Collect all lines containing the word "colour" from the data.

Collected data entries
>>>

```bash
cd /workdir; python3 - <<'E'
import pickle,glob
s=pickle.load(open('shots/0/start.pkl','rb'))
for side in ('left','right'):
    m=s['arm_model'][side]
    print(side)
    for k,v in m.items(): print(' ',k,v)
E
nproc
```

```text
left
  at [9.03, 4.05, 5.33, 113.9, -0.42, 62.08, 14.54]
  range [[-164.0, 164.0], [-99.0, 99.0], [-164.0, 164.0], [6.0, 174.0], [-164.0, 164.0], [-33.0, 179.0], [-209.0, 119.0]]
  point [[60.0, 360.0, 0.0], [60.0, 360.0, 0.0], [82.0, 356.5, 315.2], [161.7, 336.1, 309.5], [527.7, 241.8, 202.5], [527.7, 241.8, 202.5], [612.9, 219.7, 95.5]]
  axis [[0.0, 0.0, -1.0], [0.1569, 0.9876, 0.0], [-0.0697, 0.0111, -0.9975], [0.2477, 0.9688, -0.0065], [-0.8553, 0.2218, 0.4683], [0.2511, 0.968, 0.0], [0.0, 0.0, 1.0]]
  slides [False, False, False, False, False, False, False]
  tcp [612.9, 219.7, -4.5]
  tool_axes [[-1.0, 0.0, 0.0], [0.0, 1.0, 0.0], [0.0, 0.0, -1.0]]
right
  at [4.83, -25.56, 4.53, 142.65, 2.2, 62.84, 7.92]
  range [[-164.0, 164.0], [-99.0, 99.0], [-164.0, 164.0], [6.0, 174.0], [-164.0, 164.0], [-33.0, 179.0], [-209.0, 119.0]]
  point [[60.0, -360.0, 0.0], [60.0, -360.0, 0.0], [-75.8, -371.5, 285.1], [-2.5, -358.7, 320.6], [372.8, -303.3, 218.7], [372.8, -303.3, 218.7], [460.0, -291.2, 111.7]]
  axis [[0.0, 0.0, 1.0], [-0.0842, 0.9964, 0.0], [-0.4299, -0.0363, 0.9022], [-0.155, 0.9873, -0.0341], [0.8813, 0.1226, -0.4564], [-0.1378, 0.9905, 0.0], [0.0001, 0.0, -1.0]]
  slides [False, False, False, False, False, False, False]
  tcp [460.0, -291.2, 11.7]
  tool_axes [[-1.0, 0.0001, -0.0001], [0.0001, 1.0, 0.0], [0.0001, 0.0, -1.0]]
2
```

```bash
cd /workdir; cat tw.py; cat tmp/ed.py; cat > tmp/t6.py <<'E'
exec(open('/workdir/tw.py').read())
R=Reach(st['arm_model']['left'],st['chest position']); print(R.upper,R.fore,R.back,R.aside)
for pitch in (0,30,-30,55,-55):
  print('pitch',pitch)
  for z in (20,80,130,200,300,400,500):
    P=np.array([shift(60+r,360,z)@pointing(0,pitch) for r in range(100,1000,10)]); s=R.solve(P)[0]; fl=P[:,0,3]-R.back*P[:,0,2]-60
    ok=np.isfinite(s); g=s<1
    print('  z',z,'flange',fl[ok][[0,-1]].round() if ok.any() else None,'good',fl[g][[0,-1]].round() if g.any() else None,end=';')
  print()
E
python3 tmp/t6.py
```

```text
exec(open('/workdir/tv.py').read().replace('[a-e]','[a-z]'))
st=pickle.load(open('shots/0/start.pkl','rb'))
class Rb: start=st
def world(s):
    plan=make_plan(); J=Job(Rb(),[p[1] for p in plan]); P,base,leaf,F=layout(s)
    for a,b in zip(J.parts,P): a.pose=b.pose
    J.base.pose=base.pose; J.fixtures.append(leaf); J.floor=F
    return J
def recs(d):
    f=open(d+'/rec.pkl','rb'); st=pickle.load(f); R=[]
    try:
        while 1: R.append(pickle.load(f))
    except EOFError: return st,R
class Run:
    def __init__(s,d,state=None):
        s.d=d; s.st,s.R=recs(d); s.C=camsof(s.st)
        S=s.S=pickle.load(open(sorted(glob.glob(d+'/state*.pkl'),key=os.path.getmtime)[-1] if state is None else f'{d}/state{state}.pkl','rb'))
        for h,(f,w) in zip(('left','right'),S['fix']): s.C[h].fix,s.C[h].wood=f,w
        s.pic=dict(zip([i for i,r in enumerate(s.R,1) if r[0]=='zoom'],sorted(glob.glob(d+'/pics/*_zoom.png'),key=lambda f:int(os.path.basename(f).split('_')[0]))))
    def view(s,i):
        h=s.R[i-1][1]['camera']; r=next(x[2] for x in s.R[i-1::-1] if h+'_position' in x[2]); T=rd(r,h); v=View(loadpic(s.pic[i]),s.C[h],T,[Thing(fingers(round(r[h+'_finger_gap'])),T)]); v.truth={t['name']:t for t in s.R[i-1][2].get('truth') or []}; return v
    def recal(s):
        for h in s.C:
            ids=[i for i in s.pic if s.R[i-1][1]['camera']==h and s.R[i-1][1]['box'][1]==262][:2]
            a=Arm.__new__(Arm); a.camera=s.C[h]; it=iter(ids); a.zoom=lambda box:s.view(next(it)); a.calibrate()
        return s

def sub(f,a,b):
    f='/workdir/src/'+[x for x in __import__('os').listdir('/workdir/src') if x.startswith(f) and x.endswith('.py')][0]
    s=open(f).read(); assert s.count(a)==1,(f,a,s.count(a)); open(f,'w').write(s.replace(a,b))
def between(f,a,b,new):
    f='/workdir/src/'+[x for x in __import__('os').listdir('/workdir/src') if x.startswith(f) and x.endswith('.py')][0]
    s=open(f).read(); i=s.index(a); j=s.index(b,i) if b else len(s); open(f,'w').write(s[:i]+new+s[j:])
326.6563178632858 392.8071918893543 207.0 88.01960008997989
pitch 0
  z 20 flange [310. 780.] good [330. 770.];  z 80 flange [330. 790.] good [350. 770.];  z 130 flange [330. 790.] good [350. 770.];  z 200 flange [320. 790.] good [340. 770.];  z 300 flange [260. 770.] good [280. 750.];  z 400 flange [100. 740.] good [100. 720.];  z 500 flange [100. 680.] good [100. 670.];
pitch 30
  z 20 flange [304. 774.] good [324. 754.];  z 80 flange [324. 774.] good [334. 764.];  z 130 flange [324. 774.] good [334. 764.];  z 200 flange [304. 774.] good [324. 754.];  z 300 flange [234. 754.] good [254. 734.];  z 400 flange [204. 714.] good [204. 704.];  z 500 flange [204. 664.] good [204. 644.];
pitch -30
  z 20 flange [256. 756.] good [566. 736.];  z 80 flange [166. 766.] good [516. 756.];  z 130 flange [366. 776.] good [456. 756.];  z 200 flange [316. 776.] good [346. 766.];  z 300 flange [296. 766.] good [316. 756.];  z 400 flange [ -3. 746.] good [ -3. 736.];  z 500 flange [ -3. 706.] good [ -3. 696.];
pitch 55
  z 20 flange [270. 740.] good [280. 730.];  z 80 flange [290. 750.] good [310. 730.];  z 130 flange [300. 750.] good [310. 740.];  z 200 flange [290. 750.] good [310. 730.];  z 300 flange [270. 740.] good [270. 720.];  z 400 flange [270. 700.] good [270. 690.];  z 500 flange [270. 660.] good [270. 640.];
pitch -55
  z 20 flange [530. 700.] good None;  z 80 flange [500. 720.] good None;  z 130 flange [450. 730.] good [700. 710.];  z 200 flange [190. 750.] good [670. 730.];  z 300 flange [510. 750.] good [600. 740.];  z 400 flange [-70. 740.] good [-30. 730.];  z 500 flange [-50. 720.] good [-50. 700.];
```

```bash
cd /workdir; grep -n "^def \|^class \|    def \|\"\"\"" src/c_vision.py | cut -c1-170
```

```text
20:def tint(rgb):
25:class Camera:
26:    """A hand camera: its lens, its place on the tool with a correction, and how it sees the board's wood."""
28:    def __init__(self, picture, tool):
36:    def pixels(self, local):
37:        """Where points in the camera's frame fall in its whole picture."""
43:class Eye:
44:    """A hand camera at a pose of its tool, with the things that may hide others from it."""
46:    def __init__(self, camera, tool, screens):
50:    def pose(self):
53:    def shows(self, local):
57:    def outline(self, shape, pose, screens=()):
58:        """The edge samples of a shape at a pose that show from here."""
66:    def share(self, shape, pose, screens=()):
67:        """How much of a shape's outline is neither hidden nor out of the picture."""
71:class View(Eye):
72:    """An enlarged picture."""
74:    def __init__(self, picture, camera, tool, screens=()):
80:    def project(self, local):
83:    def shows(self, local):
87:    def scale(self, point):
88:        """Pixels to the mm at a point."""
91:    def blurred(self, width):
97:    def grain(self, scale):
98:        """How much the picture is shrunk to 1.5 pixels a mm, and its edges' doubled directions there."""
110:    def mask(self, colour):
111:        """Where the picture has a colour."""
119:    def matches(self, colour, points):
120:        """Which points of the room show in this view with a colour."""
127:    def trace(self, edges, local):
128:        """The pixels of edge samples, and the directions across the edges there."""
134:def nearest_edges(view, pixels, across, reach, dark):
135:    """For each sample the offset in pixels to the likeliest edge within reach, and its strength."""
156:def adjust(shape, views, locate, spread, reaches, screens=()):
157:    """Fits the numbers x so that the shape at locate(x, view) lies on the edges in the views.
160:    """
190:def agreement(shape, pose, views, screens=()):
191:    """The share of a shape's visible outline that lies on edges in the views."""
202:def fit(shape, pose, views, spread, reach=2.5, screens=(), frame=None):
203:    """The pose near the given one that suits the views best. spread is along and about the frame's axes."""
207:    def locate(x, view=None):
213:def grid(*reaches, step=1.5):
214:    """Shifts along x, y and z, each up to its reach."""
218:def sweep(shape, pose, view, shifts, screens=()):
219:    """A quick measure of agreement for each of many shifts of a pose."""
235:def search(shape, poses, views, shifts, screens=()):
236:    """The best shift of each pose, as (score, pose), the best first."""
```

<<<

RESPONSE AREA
110:    def mask(self, colour):
111:        """Where the picture has a colour."""
119:    def matches(self, colour, points):
120:        """Which points of the room show in this view with a colour."""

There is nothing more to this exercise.